The Philadelphia Museum of Art has finally embraced the worldwide appeal of the Rocky Balboa statue, a fictional boxer from South Philadelphia who has become a real-life symbol. For decades, the museum kept a distance from this devotion, but now it is inviting Rocky in with an exhibition titled "Rising Up: Rocky and the Making of Monuments."
The exhibition explores how a fictional fighter became a real-world symbol, placing the statue within the sweep of art history and Philadelphia's identity. It spans over 2,000 years of boxing imagery, tracing a thread of human struggle that helps explain Rocky's enduring pull. The common theme that runs throughout this imagery is that people respond to the body under struggle, a conflict in much the same way today as they did 2,500 years ago. It's not simply about watching two people beat each other up, but about endurance, internal fortitude, and internal struggle.
The statue was left on the steps after filming the Rocky movies, and the museum fought to have it removed. It was eventually relocated to South Philadelphia before returning to the bottom of the steps in 2006. The city owns the spot where the statue sits, not the museum. The museum has had a rocky relationship with the statue, but it took decades to come to terms with it. The statue has become a point of pilgrimage for people around the world, with about 4 million visitors each year, rivaling the nearby Liberty Bell in annual foot traffic.
The exhibition places Rocky in the global boxing fever of the 1970s, featuring works by Keith Haring, Jean-Michel Basquiat, and Andy Warhol, all created during a time when boxing had the world's attention.
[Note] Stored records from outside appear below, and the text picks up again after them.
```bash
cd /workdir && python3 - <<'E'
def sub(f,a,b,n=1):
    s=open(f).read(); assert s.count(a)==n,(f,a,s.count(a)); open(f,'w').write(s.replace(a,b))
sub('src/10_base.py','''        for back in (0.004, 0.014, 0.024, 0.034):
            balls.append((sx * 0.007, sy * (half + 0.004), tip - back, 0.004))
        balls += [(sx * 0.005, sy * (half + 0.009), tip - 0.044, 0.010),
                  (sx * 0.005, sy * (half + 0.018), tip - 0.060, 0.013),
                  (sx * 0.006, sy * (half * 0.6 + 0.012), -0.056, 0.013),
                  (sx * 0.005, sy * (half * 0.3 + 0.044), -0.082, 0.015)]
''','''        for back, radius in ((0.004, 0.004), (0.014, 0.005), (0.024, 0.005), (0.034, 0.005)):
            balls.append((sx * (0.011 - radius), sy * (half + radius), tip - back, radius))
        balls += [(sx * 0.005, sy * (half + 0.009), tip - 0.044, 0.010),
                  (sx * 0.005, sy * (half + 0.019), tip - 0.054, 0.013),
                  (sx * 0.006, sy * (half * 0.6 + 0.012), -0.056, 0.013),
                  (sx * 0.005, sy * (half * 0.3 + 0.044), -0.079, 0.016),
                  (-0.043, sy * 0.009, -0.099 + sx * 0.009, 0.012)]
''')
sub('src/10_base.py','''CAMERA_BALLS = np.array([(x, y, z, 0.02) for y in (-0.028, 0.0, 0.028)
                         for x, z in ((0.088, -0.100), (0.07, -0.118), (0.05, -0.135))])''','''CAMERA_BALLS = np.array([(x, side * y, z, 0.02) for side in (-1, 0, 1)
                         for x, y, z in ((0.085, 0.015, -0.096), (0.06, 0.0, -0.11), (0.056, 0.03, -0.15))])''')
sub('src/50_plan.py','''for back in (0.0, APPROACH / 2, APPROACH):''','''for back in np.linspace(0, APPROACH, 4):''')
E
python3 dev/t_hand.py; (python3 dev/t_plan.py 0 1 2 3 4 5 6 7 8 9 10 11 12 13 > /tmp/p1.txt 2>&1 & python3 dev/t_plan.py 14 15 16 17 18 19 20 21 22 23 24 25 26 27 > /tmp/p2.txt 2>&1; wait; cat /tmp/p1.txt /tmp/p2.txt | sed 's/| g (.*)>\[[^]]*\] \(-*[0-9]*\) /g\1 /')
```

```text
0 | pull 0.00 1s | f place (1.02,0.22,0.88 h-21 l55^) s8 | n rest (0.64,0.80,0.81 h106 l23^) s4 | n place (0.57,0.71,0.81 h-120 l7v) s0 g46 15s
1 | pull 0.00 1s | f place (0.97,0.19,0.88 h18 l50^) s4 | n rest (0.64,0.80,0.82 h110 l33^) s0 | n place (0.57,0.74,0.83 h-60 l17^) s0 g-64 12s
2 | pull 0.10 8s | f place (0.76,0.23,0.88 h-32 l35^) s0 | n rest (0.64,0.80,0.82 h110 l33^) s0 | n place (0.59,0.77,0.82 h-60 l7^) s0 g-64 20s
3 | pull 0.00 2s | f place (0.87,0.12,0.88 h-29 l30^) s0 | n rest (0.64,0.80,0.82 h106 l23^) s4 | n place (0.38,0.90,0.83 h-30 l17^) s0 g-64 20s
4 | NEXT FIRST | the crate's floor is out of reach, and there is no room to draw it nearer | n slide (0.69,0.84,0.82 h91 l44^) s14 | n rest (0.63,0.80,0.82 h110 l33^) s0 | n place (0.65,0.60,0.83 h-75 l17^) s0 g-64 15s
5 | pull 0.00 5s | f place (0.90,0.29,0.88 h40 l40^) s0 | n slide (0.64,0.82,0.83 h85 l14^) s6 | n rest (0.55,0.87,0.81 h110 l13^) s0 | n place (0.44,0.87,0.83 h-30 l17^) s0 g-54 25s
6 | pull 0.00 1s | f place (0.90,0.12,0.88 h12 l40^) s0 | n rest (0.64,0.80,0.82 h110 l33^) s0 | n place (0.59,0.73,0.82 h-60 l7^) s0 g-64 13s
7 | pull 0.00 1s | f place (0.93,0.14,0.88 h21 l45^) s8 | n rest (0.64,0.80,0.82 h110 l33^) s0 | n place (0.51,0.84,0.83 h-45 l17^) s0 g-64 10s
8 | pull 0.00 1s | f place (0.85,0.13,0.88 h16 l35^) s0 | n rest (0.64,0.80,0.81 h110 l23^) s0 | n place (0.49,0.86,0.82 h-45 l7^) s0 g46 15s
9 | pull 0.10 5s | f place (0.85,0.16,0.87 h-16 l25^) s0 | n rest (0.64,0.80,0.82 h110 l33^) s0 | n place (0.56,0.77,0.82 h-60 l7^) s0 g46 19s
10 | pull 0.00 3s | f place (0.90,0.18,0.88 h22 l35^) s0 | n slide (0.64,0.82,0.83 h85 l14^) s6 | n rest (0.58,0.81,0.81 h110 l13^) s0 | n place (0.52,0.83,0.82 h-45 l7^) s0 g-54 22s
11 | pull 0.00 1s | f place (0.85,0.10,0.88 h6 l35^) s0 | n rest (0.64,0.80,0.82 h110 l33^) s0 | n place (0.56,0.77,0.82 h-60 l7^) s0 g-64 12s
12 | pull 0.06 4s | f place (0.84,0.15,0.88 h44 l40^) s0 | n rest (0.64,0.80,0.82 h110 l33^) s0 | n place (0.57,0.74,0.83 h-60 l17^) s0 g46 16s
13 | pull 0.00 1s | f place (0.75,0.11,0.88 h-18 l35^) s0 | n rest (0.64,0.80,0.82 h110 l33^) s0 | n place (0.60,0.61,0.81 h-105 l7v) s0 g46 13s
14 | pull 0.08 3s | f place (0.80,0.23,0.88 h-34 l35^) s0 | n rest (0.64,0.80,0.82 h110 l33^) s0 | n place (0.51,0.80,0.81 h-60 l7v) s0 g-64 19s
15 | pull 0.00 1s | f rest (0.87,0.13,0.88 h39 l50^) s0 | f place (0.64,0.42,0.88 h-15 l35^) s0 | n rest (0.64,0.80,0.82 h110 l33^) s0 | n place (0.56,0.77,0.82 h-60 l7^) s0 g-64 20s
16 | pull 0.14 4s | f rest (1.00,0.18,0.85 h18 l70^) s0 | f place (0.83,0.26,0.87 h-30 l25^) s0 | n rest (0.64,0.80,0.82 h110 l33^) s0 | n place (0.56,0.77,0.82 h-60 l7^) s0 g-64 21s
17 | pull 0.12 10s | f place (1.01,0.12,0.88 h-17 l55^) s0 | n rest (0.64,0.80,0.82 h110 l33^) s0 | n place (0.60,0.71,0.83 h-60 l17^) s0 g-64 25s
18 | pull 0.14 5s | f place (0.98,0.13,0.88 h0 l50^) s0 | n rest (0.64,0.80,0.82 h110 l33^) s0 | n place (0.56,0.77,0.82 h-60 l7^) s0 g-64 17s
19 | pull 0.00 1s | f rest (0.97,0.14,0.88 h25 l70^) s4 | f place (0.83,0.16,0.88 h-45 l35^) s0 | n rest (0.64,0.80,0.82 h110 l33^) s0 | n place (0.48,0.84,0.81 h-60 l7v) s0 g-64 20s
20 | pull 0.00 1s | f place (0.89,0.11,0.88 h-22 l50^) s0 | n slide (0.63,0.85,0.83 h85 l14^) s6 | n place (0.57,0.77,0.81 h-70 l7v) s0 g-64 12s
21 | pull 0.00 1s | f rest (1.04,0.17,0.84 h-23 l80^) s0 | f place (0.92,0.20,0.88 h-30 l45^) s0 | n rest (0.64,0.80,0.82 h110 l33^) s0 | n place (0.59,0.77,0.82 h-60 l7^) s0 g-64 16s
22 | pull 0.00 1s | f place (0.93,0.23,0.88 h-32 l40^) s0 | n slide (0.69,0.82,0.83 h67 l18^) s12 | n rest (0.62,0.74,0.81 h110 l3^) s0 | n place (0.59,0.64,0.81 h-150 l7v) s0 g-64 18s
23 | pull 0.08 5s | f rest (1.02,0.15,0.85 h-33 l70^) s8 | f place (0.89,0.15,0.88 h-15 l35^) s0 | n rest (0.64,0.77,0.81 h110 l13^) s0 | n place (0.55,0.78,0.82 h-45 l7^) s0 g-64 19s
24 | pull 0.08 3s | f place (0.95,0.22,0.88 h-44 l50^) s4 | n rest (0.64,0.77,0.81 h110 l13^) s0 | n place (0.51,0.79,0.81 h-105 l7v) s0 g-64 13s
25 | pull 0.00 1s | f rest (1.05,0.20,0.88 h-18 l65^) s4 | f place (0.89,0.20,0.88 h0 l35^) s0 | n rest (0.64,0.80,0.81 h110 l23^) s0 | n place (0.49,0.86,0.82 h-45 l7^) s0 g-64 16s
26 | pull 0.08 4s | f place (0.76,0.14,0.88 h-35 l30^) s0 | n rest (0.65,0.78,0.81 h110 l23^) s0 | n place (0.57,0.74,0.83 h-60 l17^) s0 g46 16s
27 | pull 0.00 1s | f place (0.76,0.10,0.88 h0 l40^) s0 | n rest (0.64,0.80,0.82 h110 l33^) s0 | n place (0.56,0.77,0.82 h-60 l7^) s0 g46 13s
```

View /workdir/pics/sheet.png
Sylvester Stallone, in Rocky, was doing the same, thinking about internal and external struggle. Another gallery turns to Philadelphia itself, presenting photographs of the Blue Horizon boxing gym and a section on Joe Frazier, whose real-life story at least partially inspired Rocky.
When the exhibition closes in August, the statue inside will move to a permanent home at the top of the museum's steps, a place it has never officially held. The statue currently outside remains on loan from Stallone. Rocky's longtime spot at the bottom of the steps won't be empty, as a statue of Frazier will replace it.
This exhibition is a fascinating exploration of how a fictional character can become a real-world symbol, and how art can reflect and shape our cultural identity. It raises a deeper question about the power of art to transcend its original context and become a part of our collective consciousness. What makes this particularly fascinating is the idea that a statue of a fictional boxer can become a point of pilgrimage for people around the world, inspiring them and connecting them to a larger cultural narrative. In my opinion, this exhibition is a testament to the enduring power of art to inspire and connect people across time and space.